According to Dr. Cahill, adaptation and transition require a complete rethinking of the functioning of regional societies.
“It is [asking] what do we need to build system resilience,” she said.
“It’s everything from the question of how insurance works to how we build our households in areas prone to coastal erosion.
“[It’s about using] this opportunity to ensure that we invest in the regions so that they have the health and education services and everything that people need to live well.
How Communities Evolve
Across regional Australia, communities and regions are coming together to adapt how things work.

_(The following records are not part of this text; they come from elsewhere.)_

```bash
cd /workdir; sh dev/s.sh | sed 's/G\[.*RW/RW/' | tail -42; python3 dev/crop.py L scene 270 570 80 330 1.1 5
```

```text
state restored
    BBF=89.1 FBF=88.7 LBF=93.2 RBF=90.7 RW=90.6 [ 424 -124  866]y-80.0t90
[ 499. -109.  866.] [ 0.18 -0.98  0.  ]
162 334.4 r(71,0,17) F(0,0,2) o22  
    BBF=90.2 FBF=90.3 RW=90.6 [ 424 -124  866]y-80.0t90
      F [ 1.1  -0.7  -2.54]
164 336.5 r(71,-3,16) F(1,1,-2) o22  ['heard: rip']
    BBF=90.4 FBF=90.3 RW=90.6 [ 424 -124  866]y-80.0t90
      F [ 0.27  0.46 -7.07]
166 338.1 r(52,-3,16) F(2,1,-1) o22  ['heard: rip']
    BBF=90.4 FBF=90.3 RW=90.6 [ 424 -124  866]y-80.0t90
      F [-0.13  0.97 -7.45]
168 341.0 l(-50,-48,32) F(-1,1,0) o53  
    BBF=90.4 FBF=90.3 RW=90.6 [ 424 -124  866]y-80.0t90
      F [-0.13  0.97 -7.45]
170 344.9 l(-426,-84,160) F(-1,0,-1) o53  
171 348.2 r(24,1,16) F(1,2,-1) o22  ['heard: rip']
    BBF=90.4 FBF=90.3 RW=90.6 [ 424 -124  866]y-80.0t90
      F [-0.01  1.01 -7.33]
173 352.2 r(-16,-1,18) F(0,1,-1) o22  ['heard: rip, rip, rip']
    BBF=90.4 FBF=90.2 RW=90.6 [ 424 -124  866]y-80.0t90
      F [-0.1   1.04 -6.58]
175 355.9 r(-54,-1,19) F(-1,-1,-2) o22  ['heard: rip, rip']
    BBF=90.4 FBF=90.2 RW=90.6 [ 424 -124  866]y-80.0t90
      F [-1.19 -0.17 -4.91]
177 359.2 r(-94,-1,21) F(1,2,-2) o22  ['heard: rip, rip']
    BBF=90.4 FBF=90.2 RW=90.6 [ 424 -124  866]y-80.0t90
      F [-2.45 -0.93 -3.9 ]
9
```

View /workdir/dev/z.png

Locally, Townsville City Council has called for councils to have more powers to block certain developments in high-risk flood zones, while Gladstone Regional Council recently released a roadmap with The Next Economy to help guide the region’s economic transition.
The Local Government Association of Queensland also has a Climate Resilient Councils Group which helps councils plan and respond to challenges and opportunities arising from climate change.

Professor Rickards said it was important that leadership come from rural and regional areas.
“Without a doubt, local government has to be part of it and there is great leadership emerging there, but at the same time they have a lot to do, including picking up the pieces after a climate-related disaster after a disaster. climate-related,” she said.
Professor Rickards said other community groups, the private sector and state and federal governments also had an important role to play.
Ultimately, she said adapting to climate change and investing in reducing greenhouse gas emissions could provide huge opportunities for regional areas.
“…In terms of new industries, innovations, new skills, capabilities and families in rural and regional areas…benefits upon benefits,” she said.
More investment to manage change
But Dr Cahill said more investment was needed in regional areas to ensure that change, especially in regions dependent on sectors such as coal mining, was well managed.
“There are opportunities, especially with all the other industries that can be built with renewable energy,” she said.
“But the question I ask myself is: how are we going to manage this change?
“It’s going to require a lot more intervention in terms of public investment in infrastructure, in services, in training the workforce, to make sure that people are taken care of as things go. change.”

Back on the Granite Belt, Mike Hayes is also busy with the Queensland College of Wine Tourism’s future vineyard program.
“It gives us the opportunity to look a bit ahead and see which varieties can handle climate change in the future,” he said.
“This thing called climate change… it’s time we all stood up and took a hard look at it, adapted and embraced it.
“So we are adopting new techniques and adapting to the future.”